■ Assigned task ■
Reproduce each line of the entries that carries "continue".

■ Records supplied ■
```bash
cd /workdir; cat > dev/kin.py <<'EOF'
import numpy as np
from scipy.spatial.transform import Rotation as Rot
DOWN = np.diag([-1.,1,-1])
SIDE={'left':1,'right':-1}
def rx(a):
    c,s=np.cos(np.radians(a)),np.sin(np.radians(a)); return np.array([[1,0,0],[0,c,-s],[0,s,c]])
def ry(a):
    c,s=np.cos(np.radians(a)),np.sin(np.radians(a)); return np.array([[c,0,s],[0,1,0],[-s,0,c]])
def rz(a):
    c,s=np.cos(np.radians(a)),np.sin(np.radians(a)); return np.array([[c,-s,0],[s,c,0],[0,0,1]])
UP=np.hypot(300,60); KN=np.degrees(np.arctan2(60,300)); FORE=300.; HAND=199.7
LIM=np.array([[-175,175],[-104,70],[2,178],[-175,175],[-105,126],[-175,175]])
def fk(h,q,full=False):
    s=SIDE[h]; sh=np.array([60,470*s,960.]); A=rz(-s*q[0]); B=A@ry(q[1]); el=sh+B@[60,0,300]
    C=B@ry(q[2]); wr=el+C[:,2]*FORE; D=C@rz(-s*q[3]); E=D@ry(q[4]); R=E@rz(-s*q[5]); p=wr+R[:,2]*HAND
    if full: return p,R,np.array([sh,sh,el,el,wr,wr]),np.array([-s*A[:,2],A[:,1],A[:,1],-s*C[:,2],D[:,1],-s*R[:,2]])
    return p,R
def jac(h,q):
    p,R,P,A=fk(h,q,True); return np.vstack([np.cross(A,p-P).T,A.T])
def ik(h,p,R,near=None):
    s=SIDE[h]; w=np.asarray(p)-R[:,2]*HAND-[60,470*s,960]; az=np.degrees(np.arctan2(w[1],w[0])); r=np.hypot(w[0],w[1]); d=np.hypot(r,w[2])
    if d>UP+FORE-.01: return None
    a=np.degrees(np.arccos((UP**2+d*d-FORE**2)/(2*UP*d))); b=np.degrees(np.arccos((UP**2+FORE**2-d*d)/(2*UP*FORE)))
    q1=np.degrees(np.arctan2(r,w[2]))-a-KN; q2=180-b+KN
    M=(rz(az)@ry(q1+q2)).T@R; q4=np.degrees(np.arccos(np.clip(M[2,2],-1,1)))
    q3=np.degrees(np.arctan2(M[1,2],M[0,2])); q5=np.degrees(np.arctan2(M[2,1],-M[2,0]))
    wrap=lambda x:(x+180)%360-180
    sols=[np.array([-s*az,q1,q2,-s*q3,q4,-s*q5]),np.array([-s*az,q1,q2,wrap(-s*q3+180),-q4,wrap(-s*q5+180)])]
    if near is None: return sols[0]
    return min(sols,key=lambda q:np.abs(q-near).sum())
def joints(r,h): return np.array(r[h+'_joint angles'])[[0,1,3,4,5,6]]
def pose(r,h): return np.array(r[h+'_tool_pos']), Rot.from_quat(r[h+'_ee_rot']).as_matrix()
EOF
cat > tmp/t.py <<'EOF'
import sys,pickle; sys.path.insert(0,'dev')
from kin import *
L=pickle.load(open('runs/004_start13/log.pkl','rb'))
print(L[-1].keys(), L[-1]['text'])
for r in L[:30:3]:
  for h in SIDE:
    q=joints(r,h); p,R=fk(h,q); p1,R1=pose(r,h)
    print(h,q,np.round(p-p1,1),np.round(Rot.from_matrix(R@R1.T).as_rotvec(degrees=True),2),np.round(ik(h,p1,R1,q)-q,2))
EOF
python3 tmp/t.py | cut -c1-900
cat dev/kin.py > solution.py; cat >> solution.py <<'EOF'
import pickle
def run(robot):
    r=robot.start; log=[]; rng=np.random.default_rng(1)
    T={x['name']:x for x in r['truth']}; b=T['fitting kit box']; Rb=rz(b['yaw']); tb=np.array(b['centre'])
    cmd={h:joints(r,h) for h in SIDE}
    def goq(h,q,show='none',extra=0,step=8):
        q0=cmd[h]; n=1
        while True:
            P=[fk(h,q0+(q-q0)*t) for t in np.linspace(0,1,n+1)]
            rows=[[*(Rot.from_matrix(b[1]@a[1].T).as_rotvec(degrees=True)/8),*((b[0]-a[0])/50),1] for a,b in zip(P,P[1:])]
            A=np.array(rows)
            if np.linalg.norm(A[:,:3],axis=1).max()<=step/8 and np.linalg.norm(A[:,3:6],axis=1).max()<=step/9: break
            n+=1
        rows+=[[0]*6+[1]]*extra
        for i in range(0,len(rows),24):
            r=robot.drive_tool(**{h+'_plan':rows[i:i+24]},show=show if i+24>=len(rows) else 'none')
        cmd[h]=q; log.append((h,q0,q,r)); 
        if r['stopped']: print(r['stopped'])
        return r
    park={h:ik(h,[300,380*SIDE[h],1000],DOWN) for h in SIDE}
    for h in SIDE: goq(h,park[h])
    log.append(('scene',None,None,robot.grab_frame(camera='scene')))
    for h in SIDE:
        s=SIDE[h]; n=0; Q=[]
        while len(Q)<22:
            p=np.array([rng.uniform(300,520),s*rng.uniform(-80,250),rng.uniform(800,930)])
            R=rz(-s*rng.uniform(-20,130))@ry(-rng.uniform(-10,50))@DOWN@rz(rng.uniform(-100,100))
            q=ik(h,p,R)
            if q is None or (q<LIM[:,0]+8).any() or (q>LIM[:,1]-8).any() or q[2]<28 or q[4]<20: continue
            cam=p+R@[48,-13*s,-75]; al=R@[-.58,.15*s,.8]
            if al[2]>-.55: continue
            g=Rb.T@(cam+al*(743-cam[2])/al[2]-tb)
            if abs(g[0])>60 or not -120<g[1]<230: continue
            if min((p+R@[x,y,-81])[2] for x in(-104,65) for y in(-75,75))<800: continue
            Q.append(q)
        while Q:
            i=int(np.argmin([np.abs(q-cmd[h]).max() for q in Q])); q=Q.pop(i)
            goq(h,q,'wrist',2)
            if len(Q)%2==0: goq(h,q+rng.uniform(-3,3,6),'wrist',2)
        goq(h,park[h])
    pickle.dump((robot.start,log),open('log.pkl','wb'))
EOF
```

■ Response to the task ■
            if q is None or (q<LIM[:,0]+8).any() or (q>LIM[:,1]-8).any() or q[2]<28 or q[4]<20: continue
            if al[2]>-.55: continue
            if abs(g[0])>60 or not -120<g[1]<230: continue
            if min((p+R@[x,y,-81])[2] for x in(-104,65) for y in(-75,75))<800: continue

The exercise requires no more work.